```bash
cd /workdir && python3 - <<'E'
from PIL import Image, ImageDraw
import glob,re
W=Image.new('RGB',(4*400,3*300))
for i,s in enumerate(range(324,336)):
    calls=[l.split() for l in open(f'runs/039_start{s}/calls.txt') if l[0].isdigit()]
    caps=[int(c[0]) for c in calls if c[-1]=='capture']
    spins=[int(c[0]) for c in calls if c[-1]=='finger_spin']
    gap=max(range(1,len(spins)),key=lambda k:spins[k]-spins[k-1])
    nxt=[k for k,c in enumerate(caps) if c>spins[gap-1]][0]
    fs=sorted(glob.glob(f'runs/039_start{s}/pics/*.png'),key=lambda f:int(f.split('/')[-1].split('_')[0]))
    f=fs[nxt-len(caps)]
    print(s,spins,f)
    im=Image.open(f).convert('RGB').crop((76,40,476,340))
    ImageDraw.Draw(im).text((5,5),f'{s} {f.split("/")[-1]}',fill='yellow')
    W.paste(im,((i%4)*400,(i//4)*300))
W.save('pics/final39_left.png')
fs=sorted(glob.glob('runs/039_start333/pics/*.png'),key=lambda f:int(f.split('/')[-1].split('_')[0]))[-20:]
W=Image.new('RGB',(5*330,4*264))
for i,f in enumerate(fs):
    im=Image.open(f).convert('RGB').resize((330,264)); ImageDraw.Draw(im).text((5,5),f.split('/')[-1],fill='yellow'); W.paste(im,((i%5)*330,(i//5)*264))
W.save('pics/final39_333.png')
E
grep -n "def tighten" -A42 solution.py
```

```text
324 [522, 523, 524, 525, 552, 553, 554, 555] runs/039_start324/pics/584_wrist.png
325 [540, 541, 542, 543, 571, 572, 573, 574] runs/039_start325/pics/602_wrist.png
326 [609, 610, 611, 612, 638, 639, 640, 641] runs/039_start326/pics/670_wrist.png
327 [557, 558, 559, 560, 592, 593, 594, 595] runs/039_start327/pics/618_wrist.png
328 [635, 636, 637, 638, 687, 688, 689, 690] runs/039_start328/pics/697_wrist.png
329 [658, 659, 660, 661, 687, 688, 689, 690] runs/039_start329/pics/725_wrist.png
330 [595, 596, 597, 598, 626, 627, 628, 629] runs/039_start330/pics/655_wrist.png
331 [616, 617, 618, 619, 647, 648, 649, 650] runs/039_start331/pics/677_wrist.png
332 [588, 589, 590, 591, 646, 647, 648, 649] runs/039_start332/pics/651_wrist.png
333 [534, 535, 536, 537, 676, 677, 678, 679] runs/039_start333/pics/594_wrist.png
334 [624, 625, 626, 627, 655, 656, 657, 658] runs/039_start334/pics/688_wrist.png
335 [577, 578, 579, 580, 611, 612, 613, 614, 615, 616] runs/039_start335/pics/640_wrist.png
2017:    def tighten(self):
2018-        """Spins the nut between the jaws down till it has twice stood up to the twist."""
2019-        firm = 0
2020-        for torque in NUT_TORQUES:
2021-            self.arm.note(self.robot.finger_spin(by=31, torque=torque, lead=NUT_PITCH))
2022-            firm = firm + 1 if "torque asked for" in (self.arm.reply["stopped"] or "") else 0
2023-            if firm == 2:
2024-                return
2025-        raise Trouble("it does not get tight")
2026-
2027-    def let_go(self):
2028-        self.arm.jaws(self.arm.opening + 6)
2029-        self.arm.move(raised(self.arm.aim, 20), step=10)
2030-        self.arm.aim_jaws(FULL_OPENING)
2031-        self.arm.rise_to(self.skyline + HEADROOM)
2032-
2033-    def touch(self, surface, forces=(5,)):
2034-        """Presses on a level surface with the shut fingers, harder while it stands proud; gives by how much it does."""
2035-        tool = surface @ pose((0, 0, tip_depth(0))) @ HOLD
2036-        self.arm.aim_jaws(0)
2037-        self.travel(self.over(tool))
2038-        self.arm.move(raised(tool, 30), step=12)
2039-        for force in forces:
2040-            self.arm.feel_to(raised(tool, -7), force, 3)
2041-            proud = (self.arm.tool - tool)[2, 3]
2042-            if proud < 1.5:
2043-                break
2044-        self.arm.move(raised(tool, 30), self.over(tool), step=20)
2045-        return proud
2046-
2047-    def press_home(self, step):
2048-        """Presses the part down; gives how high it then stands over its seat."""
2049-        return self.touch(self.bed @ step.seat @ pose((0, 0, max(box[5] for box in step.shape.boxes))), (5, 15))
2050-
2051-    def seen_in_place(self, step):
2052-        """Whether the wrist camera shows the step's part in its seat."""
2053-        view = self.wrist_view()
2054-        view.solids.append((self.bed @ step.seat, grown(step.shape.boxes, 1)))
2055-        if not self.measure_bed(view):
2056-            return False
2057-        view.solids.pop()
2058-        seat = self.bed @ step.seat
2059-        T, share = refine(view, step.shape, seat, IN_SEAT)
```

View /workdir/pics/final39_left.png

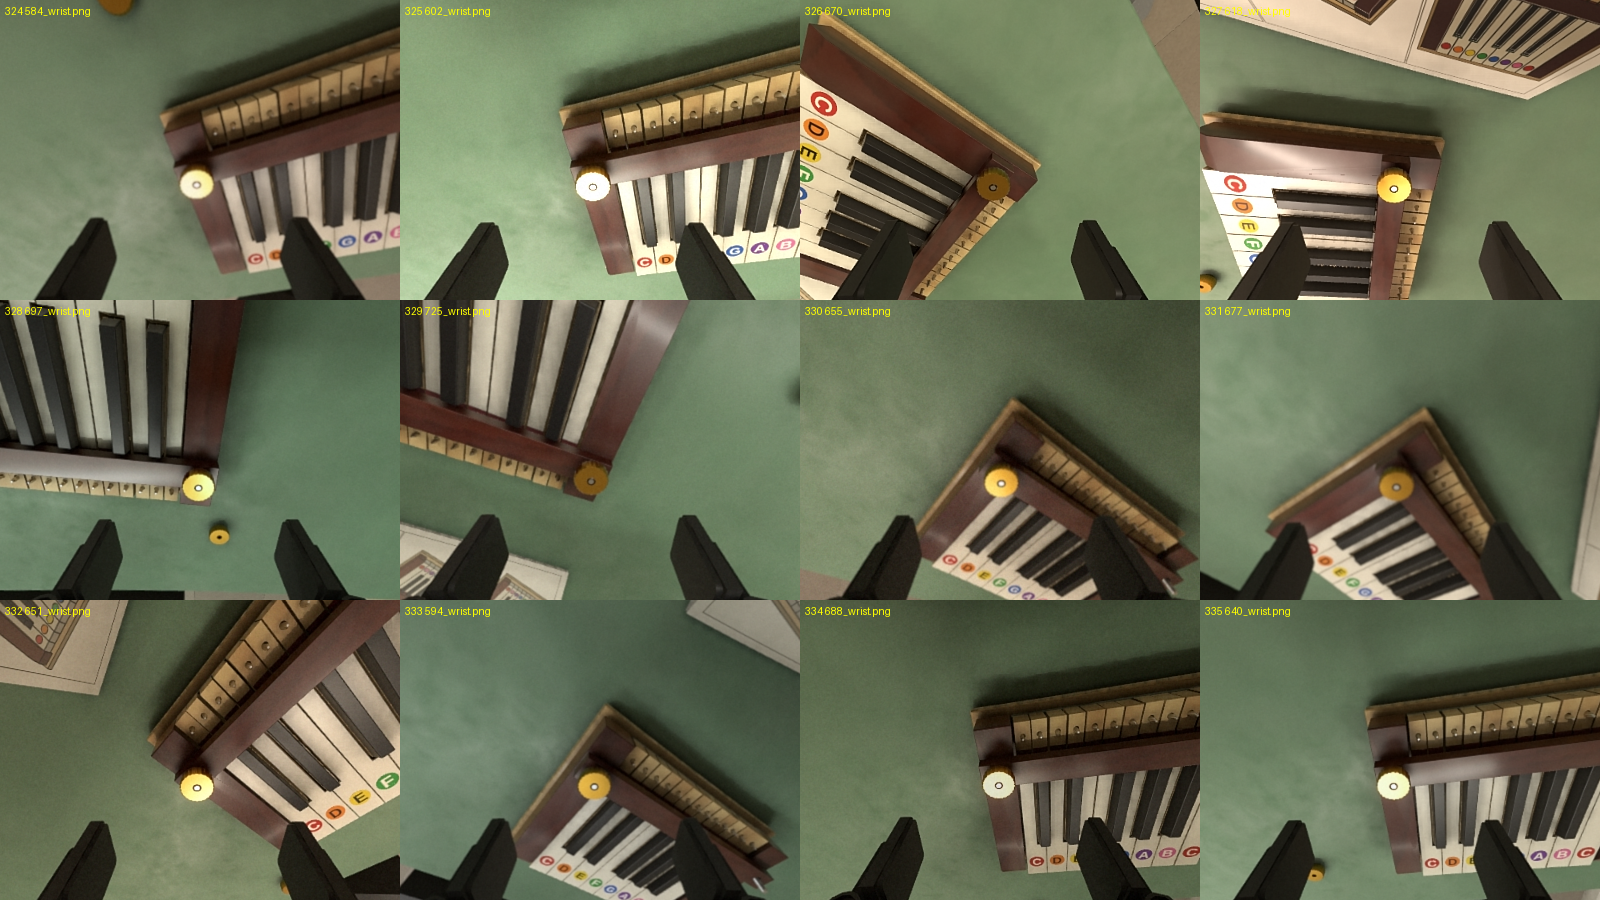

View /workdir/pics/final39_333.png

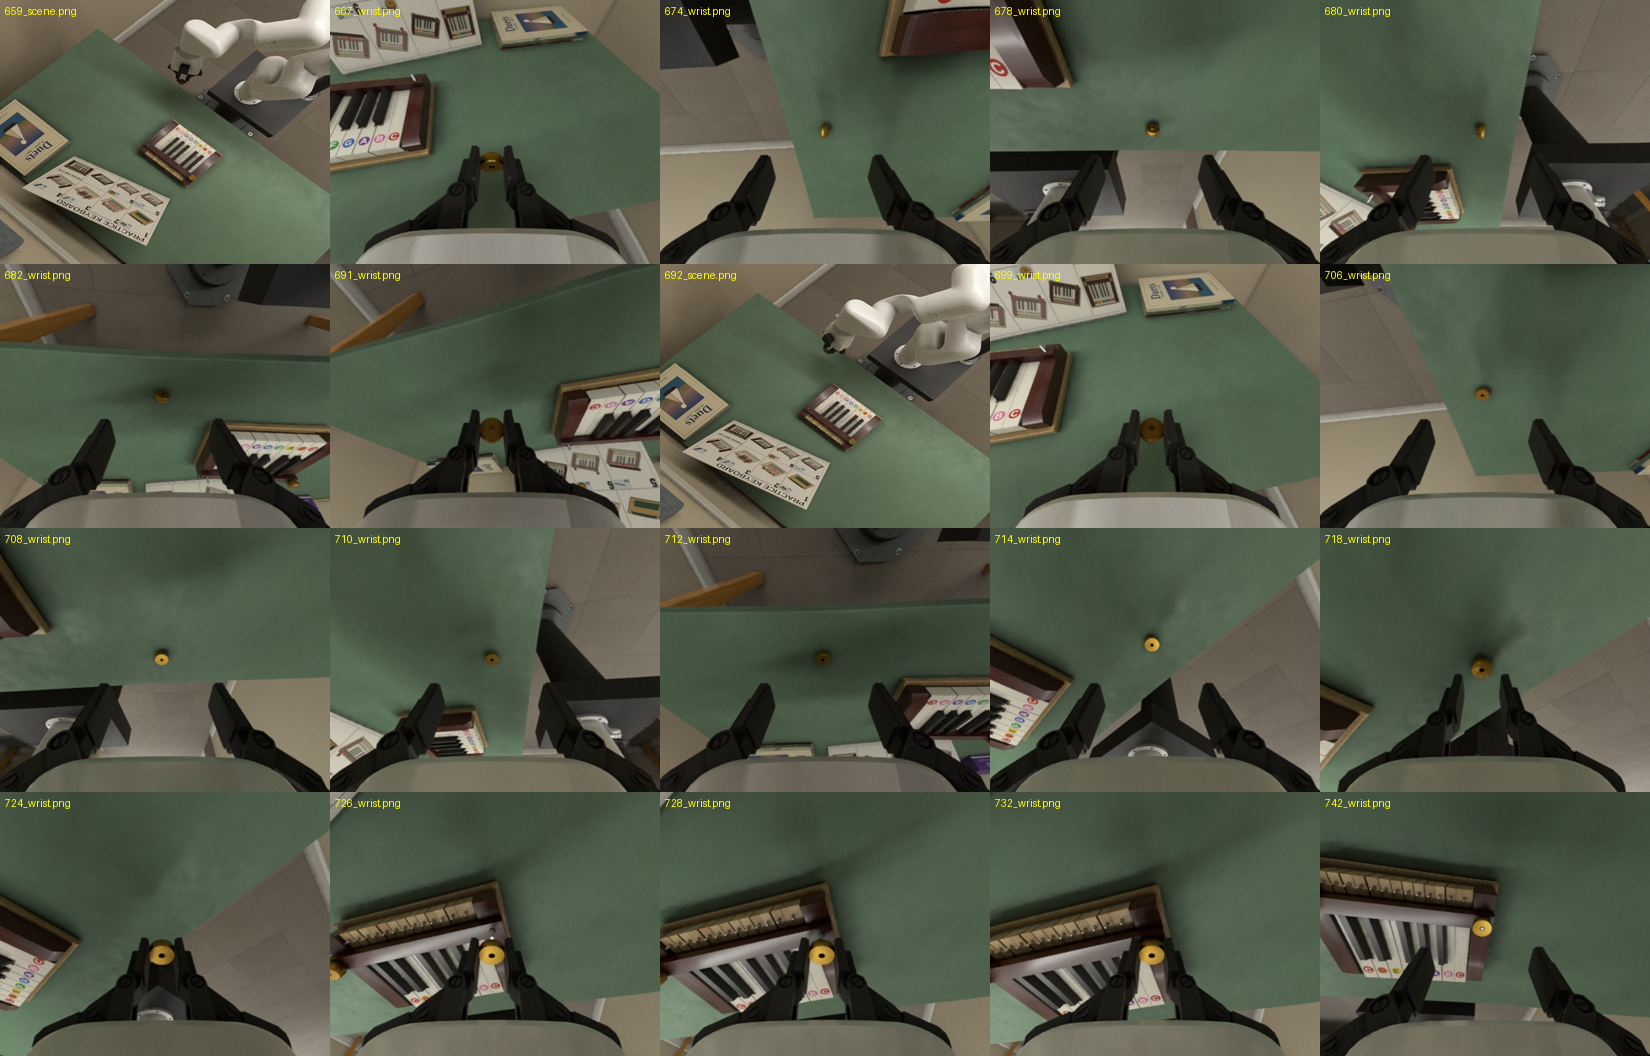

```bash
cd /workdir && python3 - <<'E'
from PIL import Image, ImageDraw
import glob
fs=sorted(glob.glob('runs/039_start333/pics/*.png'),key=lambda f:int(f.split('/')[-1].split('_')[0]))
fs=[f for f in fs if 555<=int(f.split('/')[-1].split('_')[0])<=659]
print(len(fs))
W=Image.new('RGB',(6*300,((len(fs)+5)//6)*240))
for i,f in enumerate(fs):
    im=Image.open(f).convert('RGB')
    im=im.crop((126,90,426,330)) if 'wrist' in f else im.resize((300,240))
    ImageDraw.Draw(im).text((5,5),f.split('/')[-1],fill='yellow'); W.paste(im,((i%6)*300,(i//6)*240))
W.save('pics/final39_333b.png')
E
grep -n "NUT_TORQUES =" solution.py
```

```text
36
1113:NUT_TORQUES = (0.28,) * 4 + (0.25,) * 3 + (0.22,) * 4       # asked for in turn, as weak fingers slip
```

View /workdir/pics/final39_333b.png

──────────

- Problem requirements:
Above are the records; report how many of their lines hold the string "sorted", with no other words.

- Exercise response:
3